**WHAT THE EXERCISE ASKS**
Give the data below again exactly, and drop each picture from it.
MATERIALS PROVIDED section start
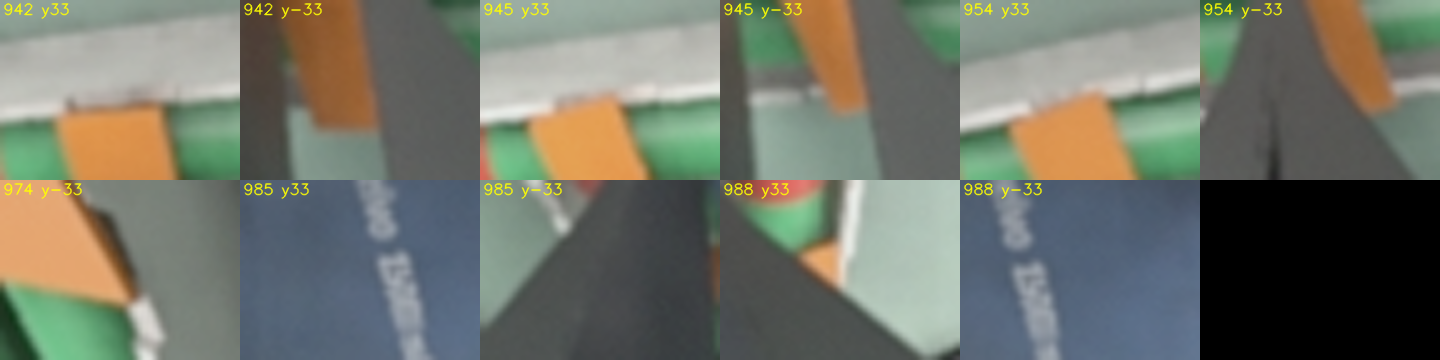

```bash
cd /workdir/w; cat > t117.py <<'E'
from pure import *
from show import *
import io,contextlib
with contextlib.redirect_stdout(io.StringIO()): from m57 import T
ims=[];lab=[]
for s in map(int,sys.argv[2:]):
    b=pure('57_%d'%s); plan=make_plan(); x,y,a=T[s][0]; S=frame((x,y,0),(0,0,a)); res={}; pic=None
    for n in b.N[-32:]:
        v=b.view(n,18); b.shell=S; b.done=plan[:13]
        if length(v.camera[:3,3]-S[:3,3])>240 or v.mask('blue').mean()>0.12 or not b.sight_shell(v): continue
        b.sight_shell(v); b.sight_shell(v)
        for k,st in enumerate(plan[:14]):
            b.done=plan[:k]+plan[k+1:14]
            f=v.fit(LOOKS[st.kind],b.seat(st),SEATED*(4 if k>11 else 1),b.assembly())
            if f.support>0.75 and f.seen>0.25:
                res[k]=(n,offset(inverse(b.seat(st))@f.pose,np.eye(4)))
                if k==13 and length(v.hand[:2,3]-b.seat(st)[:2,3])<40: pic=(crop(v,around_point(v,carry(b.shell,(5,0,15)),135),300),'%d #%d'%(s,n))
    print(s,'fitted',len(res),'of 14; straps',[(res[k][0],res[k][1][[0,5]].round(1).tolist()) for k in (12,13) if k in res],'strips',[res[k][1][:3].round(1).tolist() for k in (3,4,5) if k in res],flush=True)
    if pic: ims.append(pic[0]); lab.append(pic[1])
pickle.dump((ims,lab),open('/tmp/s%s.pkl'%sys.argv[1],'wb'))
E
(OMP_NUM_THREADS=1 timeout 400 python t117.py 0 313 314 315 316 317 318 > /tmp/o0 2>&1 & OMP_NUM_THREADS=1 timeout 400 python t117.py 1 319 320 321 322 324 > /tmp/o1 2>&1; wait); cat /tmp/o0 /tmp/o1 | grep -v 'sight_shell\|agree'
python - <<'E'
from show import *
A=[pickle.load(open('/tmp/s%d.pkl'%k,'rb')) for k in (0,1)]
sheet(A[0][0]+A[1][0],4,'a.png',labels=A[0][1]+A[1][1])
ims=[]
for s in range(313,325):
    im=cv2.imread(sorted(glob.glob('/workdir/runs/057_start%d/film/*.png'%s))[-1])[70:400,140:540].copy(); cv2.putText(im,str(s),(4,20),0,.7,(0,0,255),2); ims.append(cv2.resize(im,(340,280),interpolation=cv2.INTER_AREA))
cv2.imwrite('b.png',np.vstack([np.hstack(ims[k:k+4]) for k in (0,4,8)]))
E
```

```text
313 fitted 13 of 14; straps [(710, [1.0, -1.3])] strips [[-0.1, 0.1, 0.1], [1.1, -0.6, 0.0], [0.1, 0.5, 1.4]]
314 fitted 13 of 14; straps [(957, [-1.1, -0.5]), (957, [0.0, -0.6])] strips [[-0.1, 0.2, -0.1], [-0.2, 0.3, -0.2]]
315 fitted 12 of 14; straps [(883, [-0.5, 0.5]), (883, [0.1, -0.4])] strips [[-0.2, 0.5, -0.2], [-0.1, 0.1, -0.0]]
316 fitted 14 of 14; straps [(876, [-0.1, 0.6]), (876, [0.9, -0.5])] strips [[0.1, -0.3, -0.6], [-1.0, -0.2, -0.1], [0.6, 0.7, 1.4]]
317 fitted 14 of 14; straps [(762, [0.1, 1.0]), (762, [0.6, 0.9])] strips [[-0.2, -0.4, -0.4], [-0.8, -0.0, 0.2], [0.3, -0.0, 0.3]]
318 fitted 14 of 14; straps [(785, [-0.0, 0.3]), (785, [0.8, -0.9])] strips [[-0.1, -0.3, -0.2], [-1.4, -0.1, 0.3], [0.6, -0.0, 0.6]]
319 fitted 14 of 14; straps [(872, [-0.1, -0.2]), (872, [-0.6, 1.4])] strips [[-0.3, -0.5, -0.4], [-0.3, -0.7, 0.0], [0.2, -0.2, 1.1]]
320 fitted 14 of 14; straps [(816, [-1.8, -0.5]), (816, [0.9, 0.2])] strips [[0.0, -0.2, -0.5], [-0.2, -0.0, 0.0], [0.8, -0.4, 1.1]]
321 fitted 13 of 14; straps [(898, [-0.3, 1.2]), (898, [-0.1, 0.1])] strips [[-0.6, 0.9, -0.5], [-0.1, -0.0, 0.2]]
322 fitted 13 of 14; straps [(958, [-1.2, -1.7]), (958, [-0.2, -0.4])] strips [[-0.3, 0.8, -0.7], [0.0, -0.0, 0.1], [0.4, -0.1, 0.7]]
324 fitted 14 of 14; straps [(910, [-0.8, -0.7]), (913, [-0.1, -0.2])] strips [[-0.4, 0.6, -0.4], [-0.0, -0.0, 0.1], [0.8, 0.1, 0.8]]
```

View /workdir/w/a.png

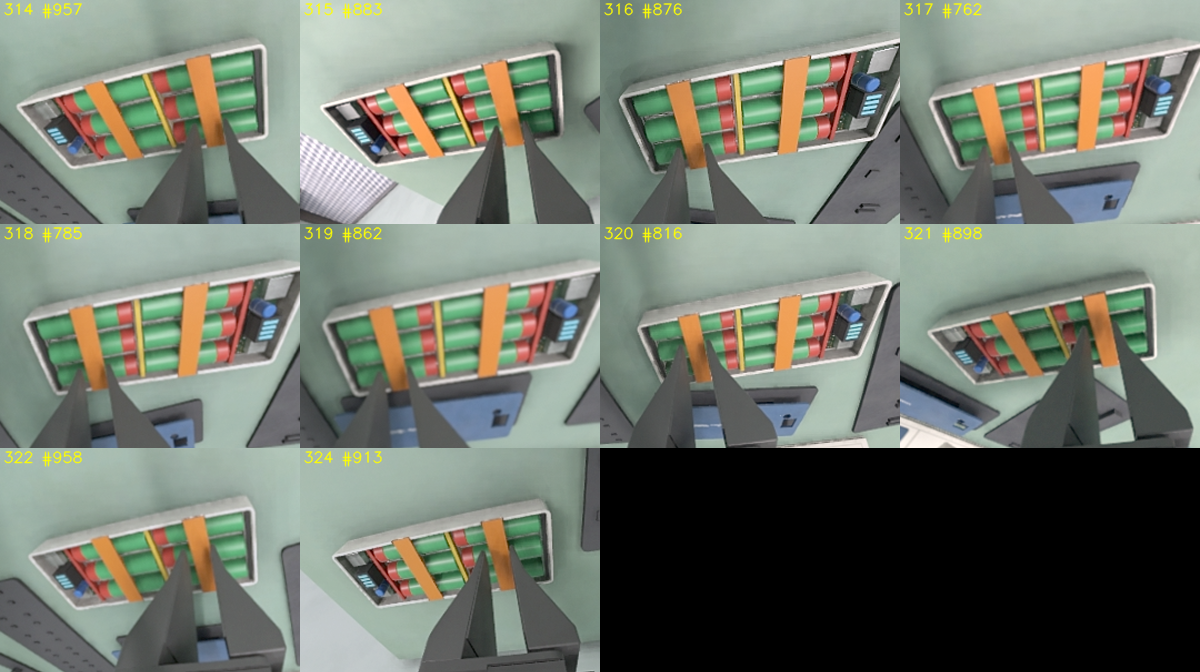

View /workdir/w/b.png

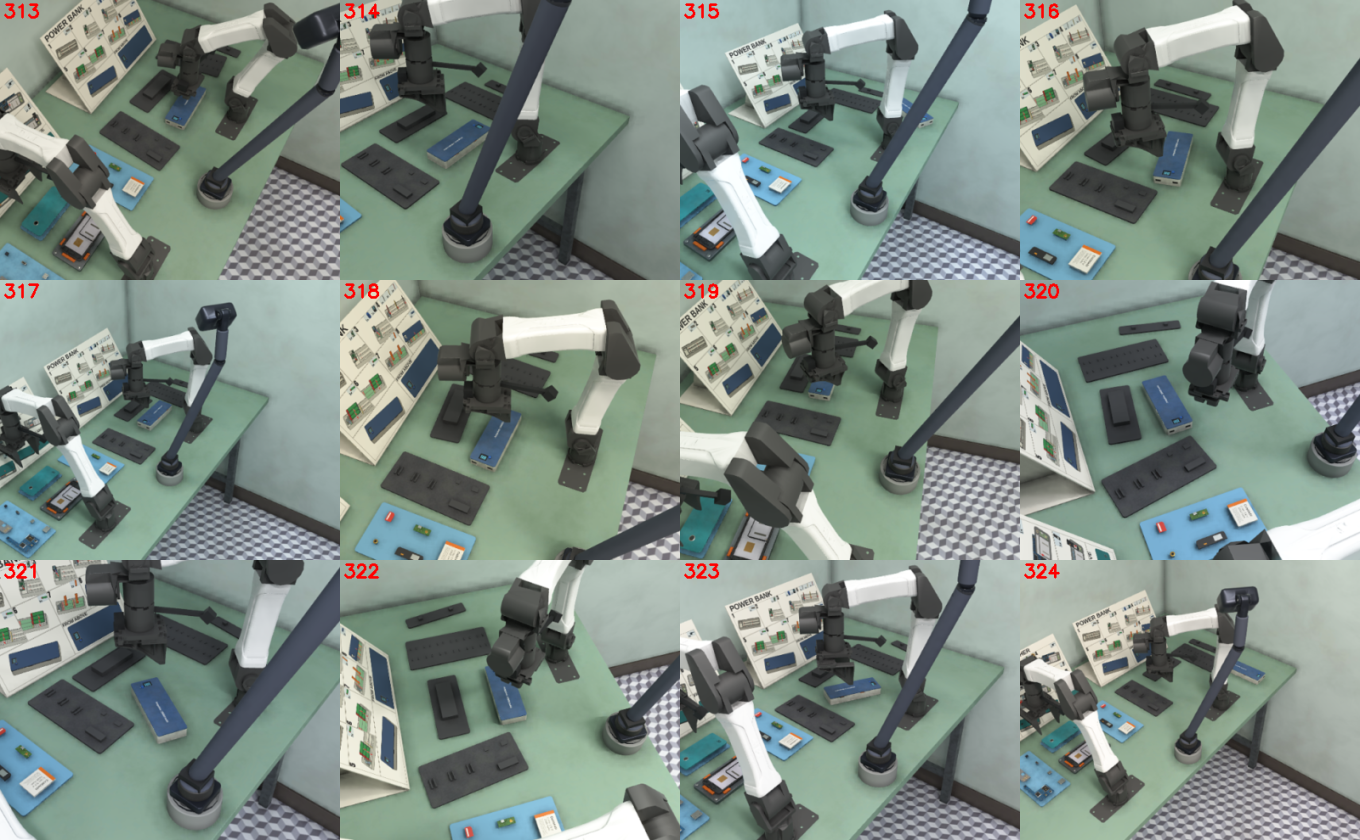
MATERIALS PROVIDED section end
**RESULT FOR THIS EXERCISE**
```bash
cd /workdir/w; cat > t117.py <<'E'
from pure import *
from show import *
import io,contextlib
with contextlib.redirect_stdout(io.StringIO()): from m57 import T
ims=[];lab=[]
for s in map(int,sys.argv[2:]):
    b=pure('57_%d'%s); plan=make_plan(); x,y,a=T[s][0]; S=frame((x,y,0),(0,0,a)); res={}; pic=None
    for n in b.N[-32:]:
        v=b.view(n,18); b.shell=S; b.done=plan[:13]
        if length(v.camera[:3,3]-S[:3,3])>240 or v.mask('blue').mean()>0.12 or not b.sight_shell(v): continue
        b.sight_shell(v); b.sight_shell(v)
        for k,st in enumerate(plan[:14]):
            b.done=plan[:k]+plan[k+1:14]
            f=v.fit(LOOKS[st.kind],b.seat(st),SEATED*(4 if k>11 else 1),b.assembly())
            if f.support>0.75 and f.seen>0.25:
                res[k]=(n,offset(inverse(b.seat(st))@f.pose,np.eye(4)))
                if k==13 and length(v.hand[:2,3]-b.seat(st)[:2,3])<40: pic=(crop(v,around_point(v,carry(b.shell,(5,0,15)),135),300),'%d #%d'%(s,n))
    print(s,'fitted',len(res),'of 14; straps',[(res[k][0],res[k][1][[0,5]].round(1).tolist()) for k in (12,13) if k in res],'strips',[res[k][1][:3].round(1).tolist() for k in (3,4,5) if k in res],flush=True)
    if pic: ims.append(pic[0]); lab.append(pic[1])
pickle.dump((ims,lab),open('/tmp/s%s.pkl'%sys.argv[1],'wb'))
E
(OMP_NUM_THREADS=1 timeout 400 python t117.py 0 313 314 315 316 317 318 > /tmp/o0 2>&1 & OMP_NUM_THREADS=1 timeout 400 python t117.py 1 319 320 321 322 324 > /tmp/o1 2>&1; wait); cat /tmp/o0 /tmp/o1 | grep -v 'sight_shell\|agree'
python - <<'E'
from show import *
A=[pickle.load(open('/tmp/s%d.pkl'%k,'rb')) for k in (0,1)]
sheet(A[0][0]+A[1][0],4,'a.png',labels=A[0][1]+A[1][1])
ims=[]
for s in range(313,325):
    im=cv2.imread(sorted(glob.glob('/workdir/runs/057_start%d/film/*.png'%s))[-1])[70:400,140:540].copy(); cv2.putText(im,str(s),(4,20),0,.7,(0,0,255),2); ims.append(cv2.resize(im,(340,280),interpolation=cv2.INTER_AREA))
cv2.imwrite('b.png',np.vstack([np.hstack(ims[k:k+4]) for k in (0,4,8)]))
E
```

```text
313 fitted 13 of 14; straps [(710, [1.0, -1.3])] strips [[-0.1, 0.1, 0.1], [1.1, -0.6, 0.0], [0.1, 0.5, 1.4]]
314 fitted 13 of 14; straps [(957, [-1.1, -0.5]), (957, [0.0, -0.6])] strips [[-0.1, 0.2, -0.1], [-0.2, 0.3, -0.2]]
315 fitted 12 of 14; straps [(883, [-0.5, 0.5]), (883, [0.1, -0.4])] strips [[-0.2, 0.5, -0.2], [-0.1, 0.1, -0.0]]
316 fitted 14 of 14; straps [(876, [-0.1, 0.6]), (876, [0.9, -0.5])] strips [[0.1, -0.3, -0.6], [-1.0, -0.2, -0.1], [0.6, 0.7, 1.4]]
317 fitted 14 of 14; straps [(762, [0.1, 1.0]), (762, [0.6, 0.9])] strips [[-0.2, -0.4, -0.4], [-0.8, -0.0, 0.2], [0.3, -0.0, 0.3]]
318 fitted 14 of 14; straps [(785, [-0.0, 0.3]), (785, [0.8, -0.9])] strips [[-0.1, -0.3, -0.2], [-1.4, -0.1, 0.3], [0.6, -0.0, 0.6]]
319 fitted 14 of 14; straps [(872, [-0.1, -0.2]), (872, [-0.6, 1.4])] strips [[-0.3, -0.5, -0.4], [-0.3, -0.7, 0.0], [0.2, -0.2, 1.1]]
320 fitted 14 of 14; straps [(816, [-1.8, -0.5]), (816, [0.9, 0.2])] strips [[0.0, -0.2, -0.5], [-0.2, -0.0, 0.0], [0.8, -0.4, 1.1]]
321 fitted 13 of 14; straps [(898, [-0.3, 1.2]), (898, [-0.1, 0.1])] strips [[-0.6, 0.9, -0.5], [-0.1, -0.0, 0.2]]
322 fitted 13 of 14; straps [(958, [-1.2, -1.7]), (958, [-0.2, -0.4])] strips [[-0.3, 0.8, -0.7], [0.0, -0.0, 0.1], [0.4, -0.1, 0.7]]
324 fitted 14 of 14; straps [(910, [-0.8, -0.7]), (913, [-0.1, -0.2])] strips [[-0.4, 0.6, -0.4], [-0.0, -0.0, 0.1], [0.8, 0.1, 0.8]]
```

View /workdir/w/a.png


View /workdir/w/b.png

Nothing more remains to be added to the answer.